Com lucidez e humor que, tomara, hereditários, ele, que já andava puto com esse negócio de Velho Chico (sua tese é a de que ninguém por aqui nunca o chamou assim, mas apenas de Rio), agora está uma arara com esse rejuvenescimento midiático, provavelmente aprovado por Michelzinho.
Mas como eu ia dizendo das coincidências ribeirinhas, aí vem você com essa beleza de texto que, só quem é de cá, pode teclar com a mesma segurança dos velhos canoeiros que manobravam os remos cortando as águas do nosso Kaxaká. Tim, Tim!


vitor on 13 agosto, 2016 at 13:56 #

Janio

Palavras de lavar a alma e enxaguar com a melhor água do rio da nossa aldeia.
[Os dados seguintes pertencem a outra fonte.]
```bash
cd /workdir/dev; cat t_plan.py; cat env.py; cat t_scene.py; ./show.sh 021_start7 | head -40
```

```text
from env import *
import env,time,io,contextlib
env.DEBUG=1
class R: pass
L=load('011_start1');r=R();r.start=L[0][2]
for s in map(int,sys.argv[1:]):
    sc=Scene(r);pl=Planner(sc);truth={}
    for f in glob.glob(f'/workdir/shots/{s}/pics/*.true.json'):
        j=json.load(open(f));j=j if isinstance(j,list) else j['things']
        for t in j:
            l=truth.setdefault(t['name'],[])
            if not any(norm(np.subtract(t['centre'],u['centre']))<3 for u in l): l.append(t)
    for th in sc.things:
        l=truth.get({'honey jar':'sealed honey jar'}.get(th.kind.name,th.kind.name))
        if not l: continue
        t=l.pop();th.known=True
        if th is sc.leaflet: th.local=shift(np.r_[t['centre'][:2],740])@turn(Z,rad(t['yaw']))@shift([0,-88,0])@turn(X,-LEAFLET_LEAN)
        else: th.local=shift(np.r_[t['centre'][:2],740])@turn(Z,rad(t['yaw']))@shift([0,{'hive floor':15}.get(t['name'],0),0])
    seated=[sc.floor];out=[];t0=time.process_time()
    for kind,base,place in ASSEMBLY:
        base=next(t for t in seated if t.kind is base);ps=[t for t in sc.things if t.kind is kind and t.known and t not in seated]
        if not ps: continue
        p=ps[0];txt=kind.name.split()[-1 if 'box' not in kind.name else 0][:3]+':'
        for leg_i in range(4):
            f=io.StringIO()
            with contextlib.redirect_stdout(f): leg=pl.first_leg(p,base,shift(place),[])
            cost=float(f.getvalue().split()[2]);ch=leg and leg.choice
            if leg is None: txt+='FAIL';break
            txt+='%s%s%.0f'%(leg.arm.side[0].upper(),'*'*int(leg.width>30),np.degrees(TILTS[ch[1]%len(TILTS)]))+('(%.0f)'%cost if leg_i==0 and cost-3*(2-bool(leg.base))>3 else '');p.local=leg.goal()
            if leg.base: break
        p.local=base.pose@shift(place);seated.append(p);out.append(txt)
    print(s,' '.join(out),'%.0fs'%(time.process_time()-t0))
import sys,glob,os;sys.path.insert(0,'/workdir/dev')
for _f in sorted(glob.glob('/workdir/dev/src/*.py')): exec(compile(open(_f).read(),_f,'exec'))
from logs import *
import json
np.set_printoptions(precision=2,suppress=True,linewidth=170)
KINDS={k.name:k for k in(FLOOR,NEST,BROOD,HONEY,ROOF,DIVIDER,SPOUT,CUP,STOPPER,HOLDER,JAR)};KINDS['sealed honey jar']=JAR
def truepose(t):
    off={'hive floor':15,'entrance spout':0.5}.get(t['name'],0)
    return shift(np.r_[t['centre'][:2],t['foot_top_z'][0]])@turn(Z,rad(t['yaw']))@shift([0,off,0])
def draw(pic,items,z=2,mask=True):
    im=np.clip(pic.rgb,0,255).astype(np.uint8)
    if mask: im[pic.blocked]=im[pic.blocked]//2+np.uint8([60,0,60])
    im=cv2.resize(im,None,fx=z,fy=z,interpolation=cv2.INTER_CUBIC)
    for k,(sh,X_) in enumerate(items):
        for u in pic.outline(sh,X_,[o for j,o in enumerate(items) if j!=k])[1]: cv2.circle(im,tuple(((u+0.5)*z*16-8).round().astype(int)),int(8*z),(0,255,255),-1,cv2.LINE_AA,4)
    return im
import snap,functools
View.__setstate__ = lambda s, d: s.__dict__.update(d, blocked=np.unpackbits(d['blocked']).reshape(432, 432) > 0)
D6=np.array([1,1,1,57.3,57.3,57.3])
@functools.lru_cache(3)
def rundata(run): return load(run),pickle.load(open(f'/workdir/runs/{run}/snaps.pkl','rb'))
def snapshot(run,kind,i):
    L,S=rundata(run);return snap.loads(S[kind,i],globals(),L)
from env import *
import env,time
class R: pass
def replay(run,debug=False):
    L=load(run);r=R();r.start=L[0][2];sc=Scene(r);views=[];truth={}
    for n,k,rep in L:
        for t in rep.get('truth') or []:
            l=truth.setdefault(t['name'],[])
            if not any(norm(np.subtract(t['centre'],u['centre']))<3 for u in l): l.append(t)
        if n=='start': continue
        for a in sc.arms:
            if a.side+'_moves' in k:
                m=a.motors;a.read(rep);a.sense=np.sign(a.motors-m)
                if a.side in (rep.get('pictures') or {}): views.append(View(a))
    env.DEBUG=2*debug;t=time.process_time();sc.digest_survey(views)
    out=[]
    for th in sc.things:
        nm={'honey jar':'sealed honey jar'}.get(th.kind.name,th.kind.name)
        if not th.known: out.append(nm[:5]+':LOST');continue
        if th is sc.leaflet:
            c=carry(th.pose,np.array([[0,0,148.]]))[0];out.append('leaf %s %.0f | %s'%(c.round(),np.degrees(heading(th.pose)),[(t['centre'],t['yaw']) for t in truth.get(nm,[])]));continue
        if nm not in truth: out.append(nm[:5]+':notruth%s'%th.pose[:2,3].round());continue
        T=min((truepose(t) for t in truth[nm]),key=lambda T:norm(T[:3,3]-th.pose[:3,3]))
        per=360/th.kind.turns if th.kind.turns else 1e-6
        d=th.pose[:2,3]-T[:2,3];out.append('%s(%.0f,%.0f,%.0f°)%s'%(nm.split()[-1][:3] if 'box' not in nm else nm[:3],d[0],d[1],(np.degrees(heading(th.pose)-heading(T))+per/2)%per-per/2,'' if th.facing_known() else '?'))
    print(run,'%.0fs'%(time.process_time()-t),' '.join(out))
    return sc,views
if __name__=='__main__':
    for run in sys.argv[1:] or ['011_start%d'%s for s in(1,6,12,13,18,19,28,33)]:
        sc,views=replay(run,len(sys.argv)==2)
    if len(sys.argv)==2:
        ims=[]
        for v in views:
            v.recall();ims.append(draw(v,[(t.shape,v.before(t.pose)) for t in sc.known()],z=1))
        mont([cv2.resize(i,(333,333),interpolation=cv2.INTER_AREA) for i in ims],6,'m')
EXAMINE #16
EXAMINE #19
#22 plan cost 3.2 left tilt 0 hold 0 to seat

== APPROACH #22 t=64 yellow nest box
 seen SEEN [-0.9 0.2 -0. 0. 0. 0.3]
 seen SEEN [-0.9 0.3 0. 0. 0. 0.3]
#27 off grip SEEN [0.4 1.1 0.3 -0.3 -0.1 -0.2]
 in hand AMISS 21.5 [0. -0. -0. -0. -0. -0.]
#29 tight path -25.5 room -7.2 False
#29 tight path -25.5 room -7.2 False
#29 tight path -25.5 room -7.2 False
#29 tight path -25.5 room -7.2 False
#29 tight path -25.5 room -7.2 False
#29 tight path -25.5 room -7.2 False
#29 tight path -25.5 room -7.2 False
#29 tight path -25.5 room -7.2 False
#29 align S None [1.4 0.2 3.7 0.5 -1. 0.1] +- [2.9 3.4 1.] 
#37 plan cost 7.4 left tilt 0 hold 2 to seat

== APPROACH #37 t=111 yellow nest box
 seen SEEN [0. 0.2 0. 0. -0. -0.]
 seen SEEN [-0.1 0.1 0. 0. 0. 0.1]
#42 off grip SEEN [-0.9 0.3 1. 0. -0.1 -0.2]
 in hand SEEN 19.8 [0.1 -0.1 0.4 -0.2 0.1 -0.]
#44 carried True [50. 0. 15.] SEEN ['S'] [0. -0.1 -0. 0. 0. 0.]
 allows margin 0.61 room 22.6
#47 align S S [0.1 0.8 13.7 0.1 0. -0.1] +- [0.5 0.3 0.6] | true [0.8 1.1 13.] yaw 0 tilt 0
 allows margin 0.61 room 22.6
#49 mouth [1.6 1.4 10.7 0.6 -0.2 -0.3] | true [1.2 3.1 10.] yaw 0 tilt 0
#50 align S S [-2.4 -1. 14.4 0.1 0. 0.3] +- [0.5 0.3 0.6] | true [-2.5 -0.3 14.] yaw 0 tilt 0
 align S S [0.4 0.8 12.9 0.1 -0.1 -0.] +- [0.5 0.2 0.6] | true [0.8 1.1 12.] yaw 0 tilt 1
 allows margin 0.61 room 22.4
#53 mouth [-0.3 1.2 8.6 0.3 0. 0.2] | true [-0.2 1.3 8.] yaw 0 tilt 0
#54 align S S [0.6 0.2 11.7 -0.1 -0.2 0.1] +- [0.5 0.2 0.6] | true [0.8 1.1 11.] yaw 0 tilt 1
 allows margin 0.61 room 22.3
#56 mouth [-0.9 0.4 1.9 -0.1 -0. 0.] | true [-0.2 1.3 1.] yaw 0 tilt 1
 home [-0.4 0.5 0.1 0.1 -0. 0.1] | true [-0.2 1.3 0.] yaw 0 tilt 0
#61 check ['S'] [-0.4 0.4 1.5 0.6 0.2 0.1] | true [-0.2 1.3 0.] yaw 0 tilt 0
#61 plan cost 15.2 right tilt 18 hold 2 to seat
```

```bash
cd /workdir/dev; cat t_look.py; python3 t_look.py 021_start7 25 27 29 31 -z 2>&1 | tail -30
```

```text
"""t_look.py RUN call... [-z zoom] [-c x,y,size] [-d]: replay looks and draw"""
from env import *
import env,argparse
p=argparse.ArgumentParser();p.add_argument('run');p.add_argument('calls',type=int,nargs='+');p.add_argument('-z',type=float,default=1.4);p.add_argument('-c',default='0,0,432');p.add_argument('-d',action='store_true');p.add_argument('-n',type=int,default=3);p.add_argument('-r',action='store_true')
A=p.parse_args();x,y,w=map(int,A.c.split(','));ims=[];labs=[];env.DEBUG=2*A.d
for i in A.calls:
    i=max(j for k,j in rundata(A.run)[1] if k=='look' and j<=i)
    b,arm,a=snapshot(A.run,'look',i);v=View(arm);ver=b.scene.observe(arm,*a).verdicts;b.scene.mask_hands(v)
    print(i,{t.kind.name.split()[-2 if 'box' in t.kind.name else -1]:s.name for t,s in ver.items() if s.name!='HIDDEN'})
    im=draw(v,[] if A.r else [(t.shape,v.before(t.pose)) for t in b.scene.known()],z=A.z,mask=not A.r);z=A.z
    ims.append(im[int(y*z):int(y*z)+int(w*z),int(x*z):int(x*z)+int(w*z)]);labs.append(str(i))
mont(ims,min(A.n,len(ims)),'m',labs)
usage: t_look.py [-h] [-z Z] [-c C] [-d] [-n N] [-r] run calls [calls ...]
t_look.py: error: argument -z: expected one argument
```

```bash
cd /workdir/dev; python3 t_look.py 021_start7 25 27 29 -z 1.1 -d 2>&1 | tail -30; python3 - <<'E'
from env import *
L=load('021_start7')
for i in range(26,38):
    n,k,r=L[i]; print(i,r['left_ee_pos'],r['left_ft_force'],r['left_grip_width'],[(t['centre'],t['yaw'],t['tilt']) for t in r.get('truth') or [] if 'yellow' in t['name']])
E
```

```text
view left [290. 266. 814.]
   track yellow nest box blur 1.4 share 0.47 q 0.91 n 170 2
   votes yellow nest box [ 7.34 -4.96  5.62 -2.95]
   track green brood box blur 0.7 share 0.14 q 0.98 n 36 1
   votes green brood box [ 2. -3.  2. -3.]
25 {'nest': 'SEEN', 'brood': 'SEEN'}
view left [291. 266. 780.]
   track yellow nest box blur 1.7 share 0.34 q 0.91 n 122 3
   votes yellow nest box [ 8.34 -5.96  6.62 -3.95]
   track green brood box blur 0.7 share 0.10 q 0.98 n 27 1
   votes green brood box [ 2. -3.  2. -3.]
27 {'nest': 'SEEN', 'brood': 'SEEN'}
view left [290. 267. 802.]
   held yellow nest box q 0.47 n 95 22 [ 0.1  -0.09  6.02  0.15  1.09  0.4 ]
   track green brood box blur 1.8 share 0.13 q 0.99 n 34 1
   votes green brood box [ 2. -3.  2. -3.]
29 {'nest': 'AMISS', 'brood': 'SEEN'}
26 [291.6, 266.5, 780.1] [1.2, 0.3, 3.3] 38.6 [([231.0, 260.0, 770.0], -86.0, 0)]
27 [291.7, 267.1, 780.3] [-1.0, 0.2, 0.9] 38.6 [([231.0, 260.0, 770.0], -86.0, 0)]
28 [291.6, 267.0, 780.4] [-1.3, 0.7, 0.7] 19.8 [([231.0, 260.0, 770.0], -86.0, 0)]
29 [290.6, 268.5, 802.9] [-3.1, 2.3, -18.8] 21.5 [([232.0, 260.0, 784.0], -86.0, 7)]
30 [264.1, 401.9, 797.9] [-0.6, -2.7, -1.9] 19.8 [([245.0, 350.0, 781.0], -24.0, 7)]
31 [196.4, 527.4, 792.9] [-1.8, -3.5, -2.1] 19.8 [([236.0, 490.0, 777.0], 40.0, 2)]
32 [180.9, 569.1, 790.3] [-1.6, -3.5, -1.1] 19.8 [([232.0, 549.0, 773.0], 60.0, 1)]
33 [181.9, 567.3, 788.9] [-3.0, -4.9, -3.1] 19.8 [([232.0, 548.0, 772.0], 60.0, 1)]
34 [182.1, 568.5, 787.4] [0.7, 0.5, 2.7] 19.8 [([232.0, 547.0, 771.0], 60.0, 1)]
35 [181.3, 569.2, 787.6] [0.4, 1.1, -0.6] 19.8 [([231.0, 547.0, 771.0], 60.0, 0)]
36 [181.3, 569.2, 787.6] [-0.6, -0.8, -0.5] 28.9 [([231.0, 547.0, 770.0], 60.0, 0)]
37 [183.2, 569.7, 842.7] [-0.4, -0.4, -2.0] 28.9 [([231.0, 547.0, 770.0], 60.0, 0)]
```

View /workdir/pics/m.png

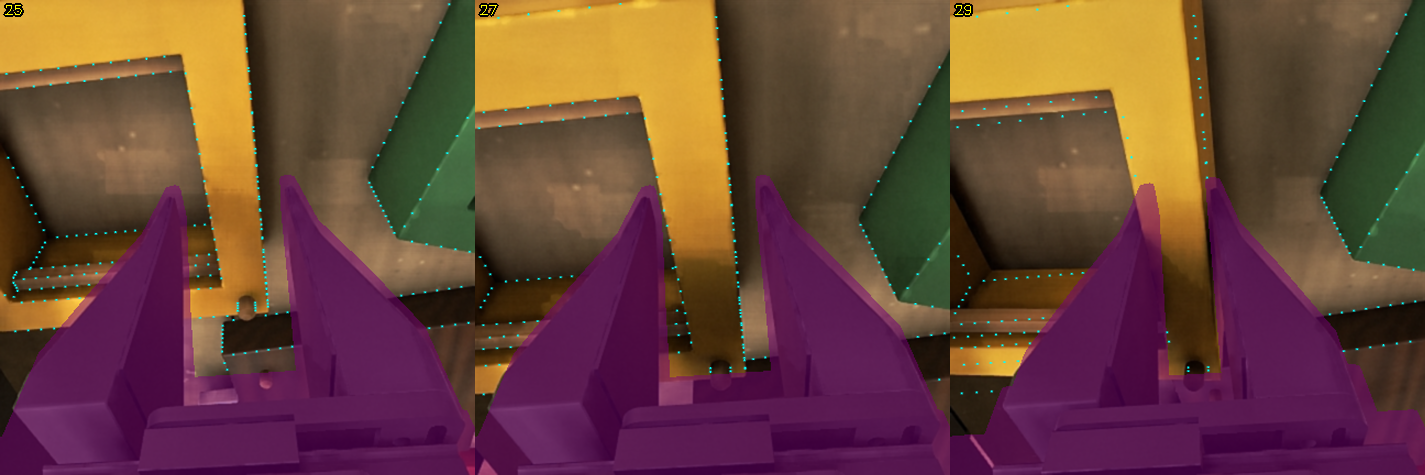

Ainda mais quando acompanhadas das melhores notícias sobre Lindemar Liberalino da Silva, aos 90 gloriosamente vividos e muitos mais por viver: um dos meus primeiros e grandes mestres , fundador do Clube Recreativo Lítero-Cultural de Gloria, onde assisti a primeira sessão de cinema e li os primeiros livros e Gibis. Vai aqui o meu forte abraço de agradecimentos. Tim Tin!!!


luiz alfredo motta fontana on 13 agosto, 2016 at 14:35 #

Pois é!

Eu continuo com a besta impressão que “cuidar do nosso”, caso impossibilitado de o fazer sozinho, é, ao menos, eleger quem conhece e sabe o que fazer.

Coisas de menino que perdeu o rio da infância, há muito tempo!